[Iplant-api-dev] many jobs in PENDING/SUBMITTING
Rion Dooley
dooley at tacc.utexas.edu
Thu Jun 4 07:58:19 MST 2015
Hi Cornel,
Sure. For reference, here is the documentation on queues and quotas in the Agave Developer’s Site:
http://preview.agaveapi.co/documentation/tutorials/system-management-tutorial/#defining-batch-queues
The system in question is dnalc.lonestar.tacc.utexas.edu<http://dnalc.lonestar.tacc.utexas.edu>. This is a system you’ve published that essentially clones lonestar.tacc.utexas.edu<http://lonestar.tacc.utexas.edu>, but with different queue and quota policies. Explanation is inline below:
{
...
"maxSystemJobs": 50, // The total number of jobs submitted through Agave
// which can concurrently be active on the system across all queues
"maxSystemJobsPerUser": 5, // The total number of jobs submitted through Agave which can
// concurrently be active for a single user across all queues
"queues": [
{
"customDirectives": "-A iPlant-Master",
"default": true, // Tells Agave to use this queue if none is specified in a job request and
// the job fits the specified bounds of memory, nodes, etc.
"maxJobs": 50, // The total number of jobs submitted through Agave which can
// concurrently be running in this queue.

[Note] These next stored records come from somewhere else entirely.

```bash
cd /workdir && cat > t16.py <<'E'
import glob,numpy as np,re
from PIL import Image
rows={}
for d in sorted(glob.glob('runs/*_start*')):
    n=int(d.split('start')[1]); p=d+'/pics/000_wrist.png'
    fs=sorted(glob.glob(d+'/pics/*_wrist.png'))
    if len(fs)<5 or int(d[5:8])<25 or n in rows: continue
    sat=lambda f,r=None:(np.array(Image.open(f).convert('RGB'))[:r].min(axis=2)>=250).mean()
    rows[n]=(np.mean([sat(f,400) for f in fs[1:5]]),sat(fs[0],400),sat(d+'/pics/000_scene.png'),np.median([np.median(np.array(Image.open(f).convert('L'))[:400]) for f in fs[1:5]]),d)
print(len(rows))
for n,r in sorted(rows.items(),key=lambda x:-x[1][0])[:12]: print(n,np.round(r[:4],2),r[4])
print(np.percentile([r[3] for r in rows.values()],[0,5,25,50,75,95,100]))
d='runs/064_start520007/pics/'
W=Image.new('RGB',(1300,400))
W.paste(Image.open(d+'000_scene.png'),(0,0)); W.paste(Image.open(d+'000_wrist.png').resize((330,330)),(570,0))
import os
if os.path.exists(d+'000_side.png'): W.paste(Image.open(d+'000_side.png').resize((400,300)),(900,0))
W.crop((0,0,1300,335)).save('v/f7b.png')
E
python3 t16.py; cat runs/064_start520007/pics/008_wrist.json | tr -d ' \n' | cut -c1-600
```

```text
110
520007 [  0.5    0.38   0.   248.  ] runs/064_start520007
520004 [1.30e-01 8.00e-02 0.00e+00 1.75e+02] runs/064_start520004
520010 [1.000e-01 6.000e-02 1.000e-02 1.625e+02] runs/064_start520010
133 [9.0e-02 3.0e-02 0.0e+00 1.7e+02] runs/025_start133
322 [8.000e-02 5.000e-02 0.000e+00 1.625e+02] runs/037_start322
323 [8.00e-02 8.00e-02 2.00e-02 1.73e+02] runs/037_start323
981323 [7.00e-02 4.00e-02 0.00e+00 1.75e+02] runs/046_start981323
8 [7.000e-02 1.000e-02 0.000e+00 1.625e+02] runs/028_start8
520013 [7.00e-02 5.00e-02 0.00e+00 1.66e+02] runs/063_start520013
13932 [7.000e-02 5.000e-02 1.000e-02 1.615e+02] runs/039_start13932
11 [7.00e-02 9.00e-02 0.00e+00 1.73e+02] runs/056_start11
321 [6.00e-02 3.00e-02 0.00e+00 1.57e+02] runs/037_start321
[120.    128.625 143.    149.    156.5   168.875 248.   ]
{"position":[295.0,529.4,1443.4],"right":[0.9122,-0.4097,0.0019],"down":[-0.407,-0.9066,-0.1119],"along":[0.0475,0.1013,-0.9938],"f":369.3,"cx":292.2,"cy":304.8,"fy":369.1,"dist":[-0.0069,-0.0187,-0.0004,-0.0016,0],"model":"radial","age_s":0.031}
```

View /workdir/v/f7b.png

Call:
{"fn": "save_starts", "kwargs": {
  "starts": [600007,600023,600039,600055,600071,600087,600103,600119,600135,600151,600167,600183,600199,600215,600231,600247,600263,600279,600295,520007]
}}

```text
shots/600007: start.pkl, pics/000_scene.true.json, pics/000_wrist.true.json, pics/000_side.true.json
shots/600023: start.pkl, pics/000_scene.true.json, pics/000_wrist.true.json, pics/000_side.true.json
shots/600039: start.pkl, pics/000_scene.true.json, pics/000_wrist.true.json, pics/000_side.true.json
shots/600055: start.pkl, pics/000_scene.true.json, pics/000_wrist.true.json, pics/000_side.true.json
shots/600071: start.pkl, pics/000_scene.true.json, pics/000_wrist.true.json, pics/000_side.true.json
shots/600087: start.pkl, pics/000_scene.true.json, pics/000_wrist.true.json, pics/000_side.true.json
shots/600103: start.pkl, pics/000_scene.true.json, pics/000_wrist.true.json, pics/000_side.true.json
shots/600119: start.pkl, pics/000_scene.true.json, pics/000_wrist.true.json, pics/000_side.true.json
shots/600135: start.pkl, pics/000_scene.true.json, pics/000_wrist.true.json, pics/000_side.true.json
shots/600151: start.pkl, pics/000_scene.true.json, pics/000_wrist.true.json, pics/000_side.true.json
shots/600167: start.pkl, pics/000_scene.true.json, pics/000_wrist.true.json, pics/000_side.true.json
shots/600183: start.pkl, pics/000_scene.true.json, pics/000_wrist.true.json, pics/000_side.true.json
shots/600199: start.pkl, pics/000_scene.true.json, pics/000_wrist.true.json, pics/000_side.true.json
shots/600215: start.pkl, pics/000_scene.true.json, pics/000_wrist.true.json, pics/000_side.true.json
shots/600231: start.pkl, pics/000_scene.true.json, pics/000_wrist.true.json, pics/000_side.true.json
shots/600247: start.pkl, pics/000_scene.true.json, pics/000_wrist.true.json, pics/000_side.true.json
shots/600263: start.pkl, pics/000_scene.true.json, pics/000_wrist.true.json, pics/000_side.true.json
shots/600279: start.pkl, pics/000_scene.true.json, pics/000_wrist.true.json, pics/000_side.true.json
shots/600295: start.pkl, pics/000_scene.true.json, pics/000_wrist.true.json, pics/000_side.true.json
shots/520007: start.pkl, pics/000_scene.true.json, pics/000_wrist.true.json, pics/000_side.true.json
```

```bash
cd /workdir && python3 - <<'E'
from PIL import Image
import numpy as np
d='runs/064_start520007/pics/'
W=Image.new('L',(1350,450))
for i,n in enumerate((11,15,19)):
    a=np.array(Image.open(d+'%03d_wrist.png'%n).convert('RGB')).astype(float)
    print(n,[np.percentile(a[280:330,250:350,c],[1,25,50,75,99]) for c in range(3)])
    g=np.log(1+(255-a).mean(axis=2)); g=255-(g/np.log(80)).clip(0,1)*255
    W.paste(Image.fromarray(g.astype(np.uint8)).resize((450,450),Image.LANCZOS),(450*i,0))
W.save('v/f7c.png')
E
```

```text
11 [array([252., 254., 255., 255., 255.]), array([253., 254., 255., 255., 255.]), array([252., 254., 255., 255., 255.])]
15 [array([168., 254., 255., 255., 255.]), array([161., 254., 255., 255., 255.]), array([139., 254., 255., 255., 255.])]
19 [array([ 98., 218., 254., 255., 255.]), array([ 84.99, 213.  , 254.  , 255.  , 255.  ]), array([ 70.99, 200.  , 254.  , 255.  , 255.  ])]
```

Note that this is equal to the
"maxMemoryPerNode": 24, // The maximum number of nodes a job can request when using this queue
"maxProcessorsPerNode": 12, // The maximum processors per node this job can specify in the request.
"maxNodes": 2, // The maximum number of nodes a job can request when using this queue
"maxProcessorsPerNode": 12, // The maximum processors per node this job can specify in the request.
// When more advanced schedulers are used and jobs do not specify a node
// request value, this can be used to calculate the node request
"maxUserJobs": -1, // Maximum number of jobs a user may concurrently have active in this queue.
// -1 means no limit, however the maxSystemJobsPerUser value of 5 will prevent
// a user from having more than 5 jobs active.
"name": "normal"
},
{
"customDirectives": "-A iPlant-Master",
"default": false,
"maxJobs": 5, // The total number of jobs submitted through Agave which can
// concurrently be running in this queue. Note that value is well below the
// system limit and a user can fill this queue with their quota alone.
"maxMemoryPerNode": 24, // The maximum number of nodes a job can request when using this queue
"maxProcessorsPerNode": 12, // The maximum processors per node this job can specify in the request.
"maxNodes": 1, // The maximum number of nodes a job can request when using this queue
"maxProcessorsPerNode": 12, // The maximum processors per node this job can specify in the request.
"maxProcessorsPerNode": 12, // The maximum processors per node this job can specify in the request.
// When more advanced schedulers are used and jobs do not specify a node
// request value, this can be used to calculate the node request
"maxUserJobs": -1, // Maximum number of jobs a user may concurrently have active in this queue.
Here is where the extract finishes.